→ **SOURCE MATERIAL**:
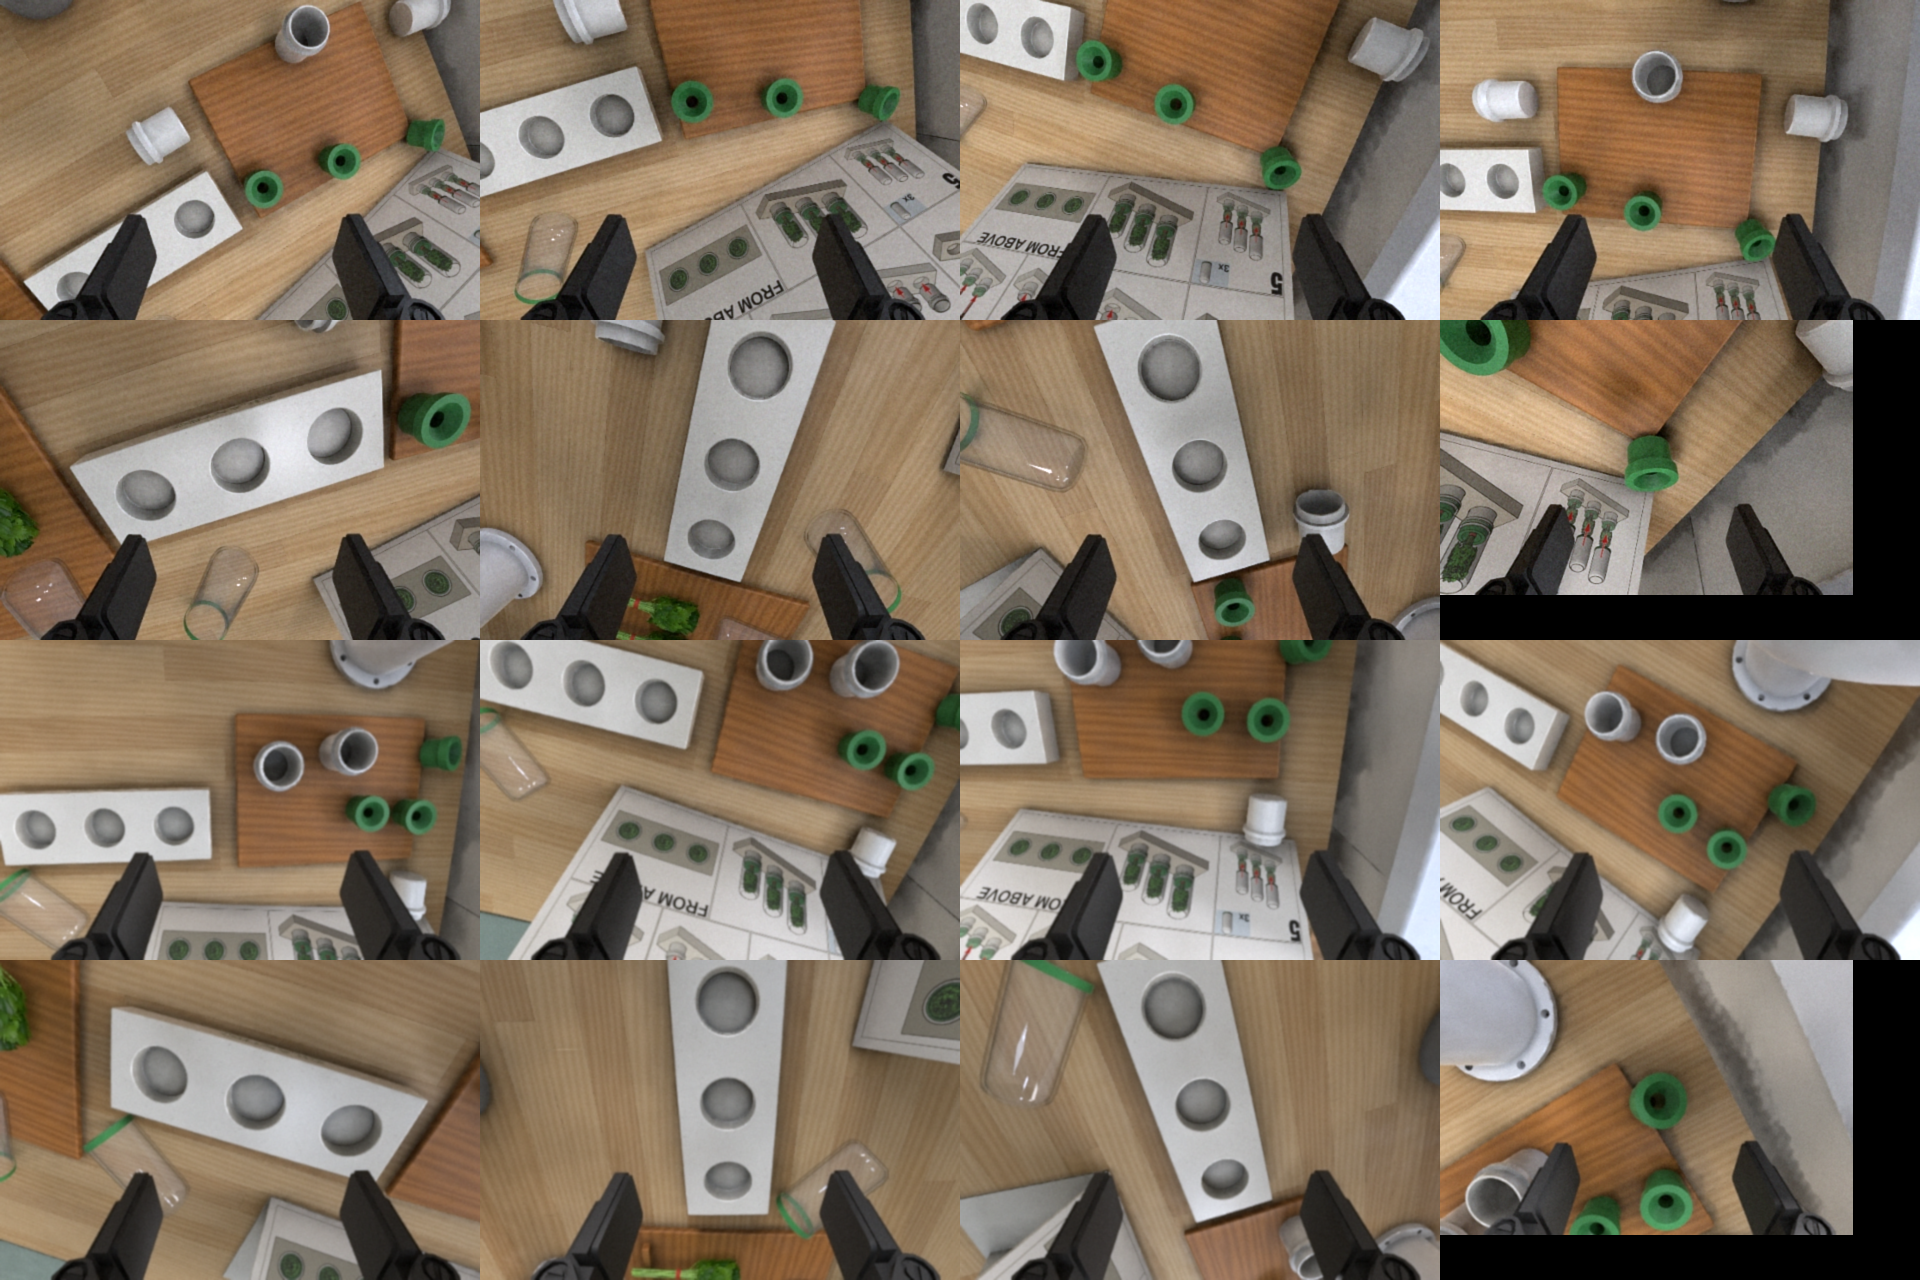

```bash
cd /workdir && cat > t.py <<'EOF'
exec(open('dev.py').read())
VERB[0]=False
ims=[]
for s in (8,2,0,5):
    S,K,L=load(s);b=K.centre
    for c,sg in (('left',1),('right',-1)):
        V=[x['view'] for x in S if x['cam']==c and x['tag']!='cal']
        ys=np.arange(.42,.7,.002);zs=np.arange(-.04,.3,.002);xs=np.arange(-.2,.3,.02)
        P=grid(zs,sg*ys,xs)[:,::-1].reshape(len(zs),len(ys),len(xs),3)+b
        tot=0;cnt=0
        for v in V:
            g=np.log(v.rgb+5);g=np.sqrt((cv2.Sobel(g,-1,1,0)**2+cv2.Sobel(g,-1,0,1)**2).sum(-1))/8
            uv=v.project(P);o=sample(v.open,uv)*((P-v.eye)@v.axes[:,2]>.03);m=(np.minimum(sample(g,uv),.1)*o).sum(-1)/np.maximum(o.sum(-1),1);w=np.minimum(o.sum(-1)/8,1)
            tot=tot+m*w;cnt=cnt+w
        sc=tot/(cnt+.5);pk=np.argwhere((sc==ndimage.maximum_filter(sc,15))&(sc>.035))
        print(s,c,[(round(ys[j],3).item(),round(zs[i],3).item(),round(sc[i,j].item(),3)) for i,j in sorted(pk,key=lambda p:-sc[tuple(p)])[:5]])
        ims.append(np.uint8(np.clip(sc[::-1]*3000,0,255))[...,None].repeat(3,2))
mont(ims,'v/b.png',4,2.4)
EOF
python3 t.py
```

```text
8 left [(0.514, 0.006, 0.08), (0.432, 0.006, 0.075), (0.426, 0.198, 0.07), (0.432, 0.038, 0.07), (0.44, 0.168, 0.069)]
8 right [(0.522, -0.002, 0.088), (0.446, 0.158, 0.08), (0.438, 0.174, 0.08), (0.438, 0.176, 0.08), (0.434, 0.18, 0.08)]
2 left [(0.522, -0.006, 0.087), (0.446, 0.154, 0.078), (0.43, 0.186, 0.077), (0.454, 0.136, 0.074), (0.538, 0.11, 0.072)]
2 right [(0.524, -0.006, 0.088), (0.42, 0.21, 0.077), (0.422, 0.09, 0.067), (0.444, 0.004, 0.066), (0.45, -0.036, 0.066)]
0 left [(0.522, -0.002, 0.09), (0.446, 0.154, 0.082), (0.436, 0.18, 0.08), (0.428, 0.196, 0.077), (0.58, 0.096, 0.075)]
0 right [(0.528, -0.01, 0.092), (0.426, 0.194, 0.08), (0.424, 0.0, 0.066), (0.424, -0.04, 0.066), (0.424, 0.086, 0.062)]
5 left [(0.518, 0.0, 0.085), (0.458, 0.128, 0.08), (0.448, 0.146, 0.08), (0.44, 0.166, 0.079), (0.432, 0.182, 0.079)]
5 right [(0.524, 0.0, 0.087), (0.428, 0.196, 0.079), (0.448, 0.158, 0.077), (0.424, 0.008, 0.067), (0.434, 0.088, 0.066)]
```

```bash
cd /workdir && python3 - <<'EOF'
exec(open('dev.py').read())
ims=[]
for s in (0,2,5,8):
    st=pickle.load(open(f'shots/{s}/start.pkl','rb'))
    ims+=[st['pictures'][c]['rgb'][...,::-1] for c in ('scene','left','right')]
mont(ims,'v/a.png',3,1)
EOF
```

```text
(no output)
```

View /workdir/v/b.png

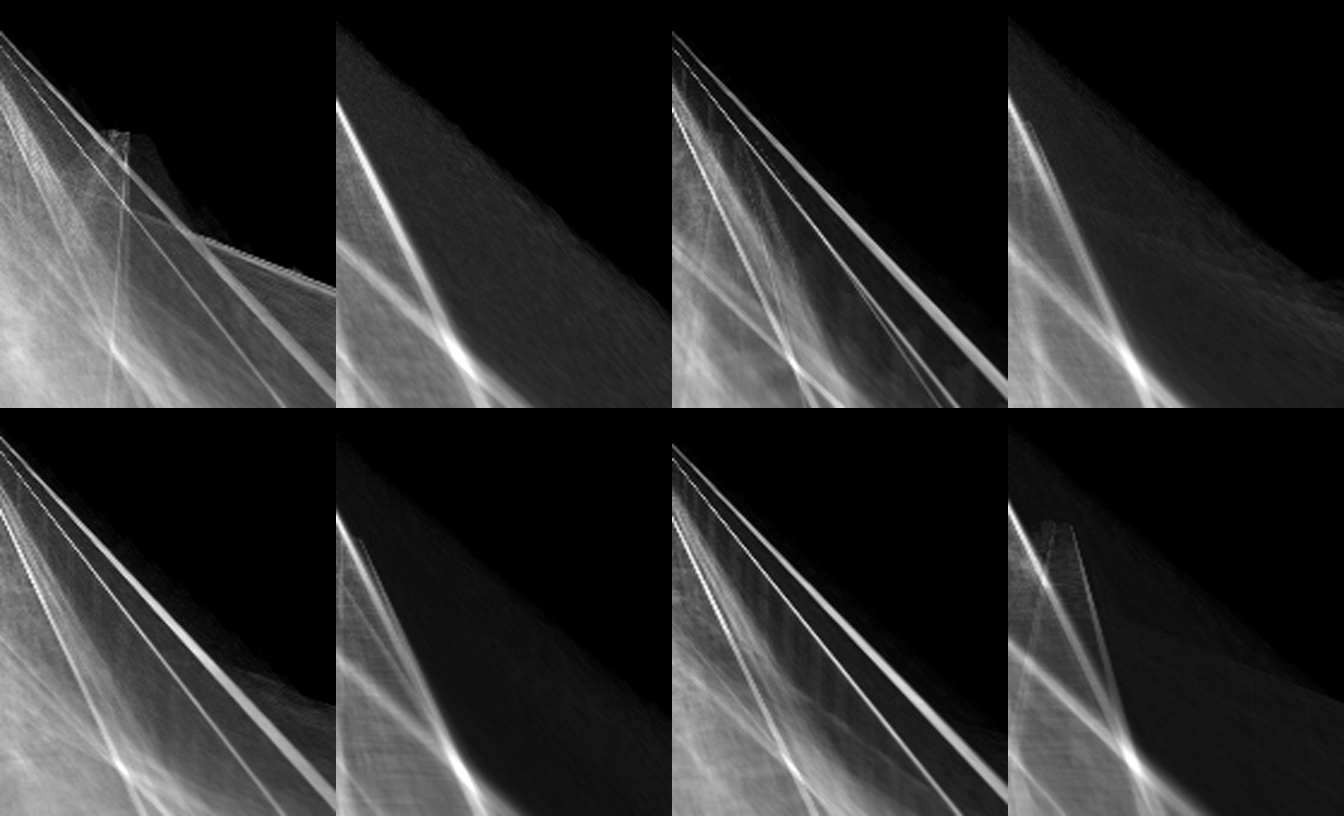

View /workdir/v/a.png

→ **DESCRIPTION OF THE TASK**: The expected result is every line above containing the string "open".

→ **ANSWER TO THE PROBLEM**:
exec(open('dev.py').read())
            uv=v.project(P);o=sample(v.open,uv)*((P-v.eye)@v.axes[:,2]>.03);m=(np.minimum(sample(g,uv),.1)*o).sum(-1)/np.maximum(o.sum(-1),1);w=np.minimum(o.sum(-1)/8,1)
exec(open('dev.py').read())
    st=pickle.load(open(f'shots/{s}/start.pkl','rb'))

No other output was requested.